- Directed by: Onir
- Produced by: Mitu Bhowmick Lange, e.motion21
- Distributed by: Mind Blowing Films
- Release date: August 2016 (Indian Film Festival Melbourne);
- Countries: Australia, India

= Raising the Bar (film) =

2016 Australian/Indian documentary film

Raising the Bar is a 2016 documentary film that follows six young individuals with Down syndrome from Australia and India who perform a dance routine at the World Down Syndrome Congress 2015 in Chennai, India. The film is directed by Onir and co-produced by Mitu Bhowmick Lange and e.motion21, a non-profit Australian organisation.
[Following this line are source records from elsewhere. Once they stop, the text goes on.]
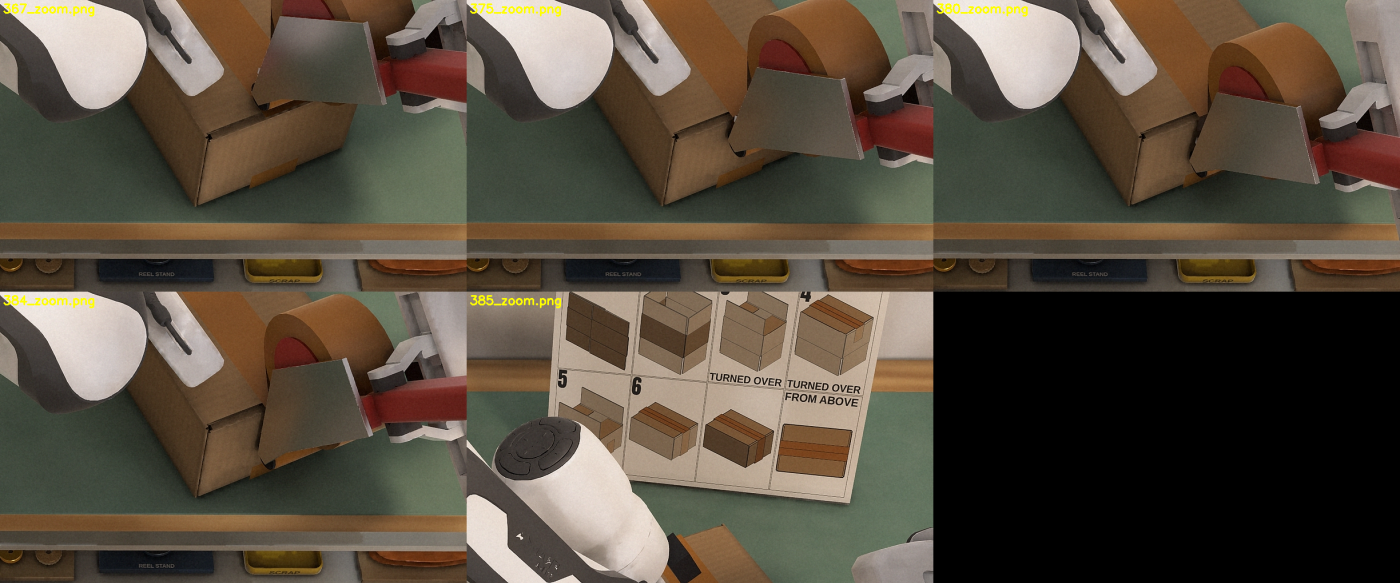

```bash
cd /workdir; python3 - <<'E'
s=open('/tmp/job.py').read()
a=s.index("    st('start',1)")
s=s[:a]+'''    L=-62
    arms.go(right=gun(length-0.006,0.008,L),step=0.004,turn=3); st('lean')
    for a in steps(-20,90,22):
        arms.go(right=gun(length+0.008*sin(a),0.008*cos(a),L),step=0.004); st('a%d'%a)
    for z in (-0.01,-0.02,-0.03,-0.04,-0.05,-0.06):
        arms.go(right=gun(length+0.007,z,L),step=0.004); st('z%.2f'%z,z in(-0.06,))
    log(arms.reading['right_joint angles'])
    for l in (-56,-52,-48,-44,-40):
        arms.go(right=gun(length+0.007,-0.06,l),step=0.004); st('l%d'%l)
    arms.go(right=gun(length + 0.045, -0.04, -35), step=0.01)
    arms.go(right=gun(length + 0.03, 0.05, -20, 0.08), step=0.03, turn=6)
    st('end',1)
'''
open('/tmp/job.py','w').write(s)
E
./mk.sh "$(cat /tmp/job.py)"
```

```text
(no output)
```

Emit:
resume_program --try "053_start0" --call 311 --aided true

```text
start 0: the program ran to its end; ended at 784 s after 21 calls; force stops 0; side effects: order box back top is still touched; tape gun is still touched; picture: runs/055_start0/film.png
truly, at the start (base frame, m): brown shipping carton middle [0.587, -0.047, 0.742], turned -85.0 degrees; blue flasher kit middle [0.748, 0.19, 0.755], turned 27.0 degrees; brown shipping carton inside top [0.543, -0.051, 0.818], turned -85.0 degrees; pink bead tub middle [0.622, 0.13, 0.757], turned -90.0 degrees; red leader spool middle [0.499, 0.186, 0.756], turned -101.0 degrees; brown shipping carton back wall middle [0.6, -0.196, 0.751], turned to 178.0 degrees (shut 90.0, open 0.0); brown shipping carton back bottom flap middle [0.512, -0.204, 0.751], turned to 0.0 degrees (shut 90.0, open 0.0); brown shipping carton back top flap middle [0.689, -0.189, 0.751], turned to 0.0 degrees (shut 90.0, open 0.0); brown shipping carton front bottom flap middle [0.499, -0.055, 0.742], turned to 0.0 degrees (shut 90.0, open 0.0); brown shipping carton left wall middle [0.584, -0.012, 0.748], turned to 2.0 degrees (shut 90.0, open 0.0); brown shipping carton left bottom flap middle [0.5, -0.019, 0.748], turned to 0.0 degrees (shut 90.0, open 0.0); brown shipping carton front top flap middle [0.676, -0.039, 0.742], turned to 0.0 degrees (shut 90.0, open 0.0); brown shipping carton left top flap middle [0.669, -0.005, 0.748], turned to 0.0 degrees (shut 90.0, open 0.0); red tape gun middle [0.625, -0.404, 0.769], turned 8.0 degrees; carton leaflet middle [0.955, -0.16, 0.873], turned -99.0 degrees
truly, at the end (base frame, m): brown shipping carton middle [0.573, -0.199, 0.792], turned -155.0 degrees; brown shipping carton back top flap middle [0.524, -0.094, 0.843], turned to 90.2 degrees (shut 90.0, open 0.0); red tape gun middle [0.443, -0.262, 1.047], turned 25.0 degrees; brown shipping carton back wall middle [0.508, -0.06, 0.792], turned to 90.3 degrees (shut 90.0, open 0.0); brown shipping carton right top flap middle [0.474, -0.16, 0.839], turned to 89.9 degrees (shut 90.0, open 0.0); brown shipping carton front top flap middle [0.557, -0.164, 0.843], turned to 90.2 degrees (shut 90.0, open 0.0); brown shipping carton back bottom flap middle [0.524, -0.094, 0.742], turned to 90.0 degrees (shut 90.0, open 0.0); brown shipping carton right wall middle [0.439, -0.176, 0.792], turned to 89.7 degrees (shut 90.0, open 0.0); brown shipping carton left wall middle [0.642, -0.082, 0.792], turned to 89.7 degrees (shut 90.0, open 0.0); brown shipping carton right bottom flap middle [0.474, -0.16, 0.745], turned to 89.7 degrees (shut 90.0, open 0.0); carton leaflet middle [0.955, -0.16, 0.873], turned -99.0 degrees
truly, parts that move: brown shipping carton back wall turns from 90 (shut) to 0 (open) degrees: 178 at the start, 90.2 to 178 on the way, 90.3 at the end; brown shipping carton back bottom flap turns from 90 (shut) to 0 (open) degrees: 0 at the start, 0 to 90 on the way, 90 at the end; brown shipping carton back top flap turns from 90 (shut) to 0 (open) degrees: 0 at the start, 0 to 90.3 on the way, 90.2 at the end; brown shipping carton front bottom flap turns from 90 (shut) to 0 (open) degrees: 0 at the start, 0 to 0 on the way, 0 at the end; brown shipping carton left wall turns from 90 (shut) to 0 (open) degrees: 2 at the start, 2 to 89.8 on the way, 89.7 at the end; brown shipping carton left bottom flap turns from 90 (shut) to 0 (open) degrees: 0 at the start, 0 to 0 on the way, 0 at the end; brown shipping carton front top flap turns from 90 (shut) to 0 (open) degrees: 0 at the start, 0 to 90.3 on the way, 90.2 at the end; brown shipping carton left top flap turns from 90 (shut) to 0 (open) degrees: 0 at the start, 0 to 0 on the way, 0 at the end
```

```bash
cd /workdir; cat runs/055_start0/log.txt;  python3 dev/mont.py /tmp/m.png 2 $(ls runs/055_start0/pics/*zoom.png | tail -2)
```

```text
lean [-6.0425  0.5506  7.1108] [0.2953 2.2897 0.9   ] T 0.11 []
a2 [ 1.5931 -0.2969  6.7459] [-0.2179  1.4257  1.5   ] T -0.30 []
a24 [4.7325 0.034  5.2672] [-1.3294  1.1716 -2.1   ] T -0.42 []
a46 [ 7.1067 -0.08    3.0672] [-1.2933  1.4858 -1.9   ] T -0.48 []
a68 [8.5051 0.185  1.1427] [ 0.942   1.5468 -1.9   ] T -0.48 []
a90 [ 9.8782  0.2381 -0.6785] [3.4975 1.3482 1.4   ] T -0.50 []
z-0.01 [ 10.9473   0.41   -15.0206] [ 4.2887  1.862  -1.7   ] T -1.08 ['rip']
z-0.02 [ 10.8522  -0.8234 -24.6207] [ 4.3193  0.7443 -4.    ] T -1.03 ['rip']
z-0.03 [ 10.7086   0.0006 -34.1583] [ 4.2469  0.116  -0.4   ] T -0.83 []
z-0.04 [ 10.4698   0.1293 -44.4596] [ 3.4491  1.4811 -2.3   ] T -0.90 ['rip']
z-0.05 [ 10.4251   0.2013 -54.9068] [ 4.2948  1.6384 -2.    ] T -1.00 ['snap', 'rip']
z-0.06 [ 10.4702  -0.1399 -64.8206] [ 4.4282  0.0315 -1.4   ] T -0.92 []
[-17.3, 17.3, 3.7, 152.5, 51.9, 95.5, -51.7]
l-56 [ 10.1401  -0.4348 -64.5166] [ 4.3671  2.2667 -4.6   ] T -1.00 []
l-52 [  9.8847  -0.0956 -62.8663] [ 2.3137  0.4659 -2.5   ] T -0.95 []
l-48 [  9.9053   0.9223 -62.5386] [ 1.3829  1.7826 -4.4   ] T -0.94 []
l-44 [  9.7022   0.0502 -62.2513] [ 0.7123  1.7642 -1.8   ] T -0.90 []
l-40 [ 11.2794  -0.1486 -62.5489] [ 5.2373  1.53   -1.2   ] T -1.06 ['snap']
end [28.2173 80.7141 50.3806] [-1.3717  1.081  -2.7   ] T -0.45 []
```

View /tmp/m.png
The film won the Best Documentary award at the Melbourne City Independent Film Awards 2018. It was part of the official selection at the Maryland International Film Festival 2017 and the Ethan Saylor Memorial Film Festival 2017.

== Synopsis ==
The film traces the journeys of six young individuals with Down syndrome and their families in India and Australia as they prepare to perform at the World Down Syndrome Congress 2015 in Chennai, India. As they prepare themselves, the documentary portrays their ordinariness and the challenges that they face while providing insight into the vastly different cultures and communities across the two countries. The film culminates with them performing and meeting each other at the congress.

== Production ==
The film was shot in Melbourne, Kolhapur, Delhi, Agra, and Chennai in 2015.

== Reception ==

=== Critical response ===
Raising The Bar was well-received by critics who praised it for its intimate camerawork and "intrinsically moving" theme.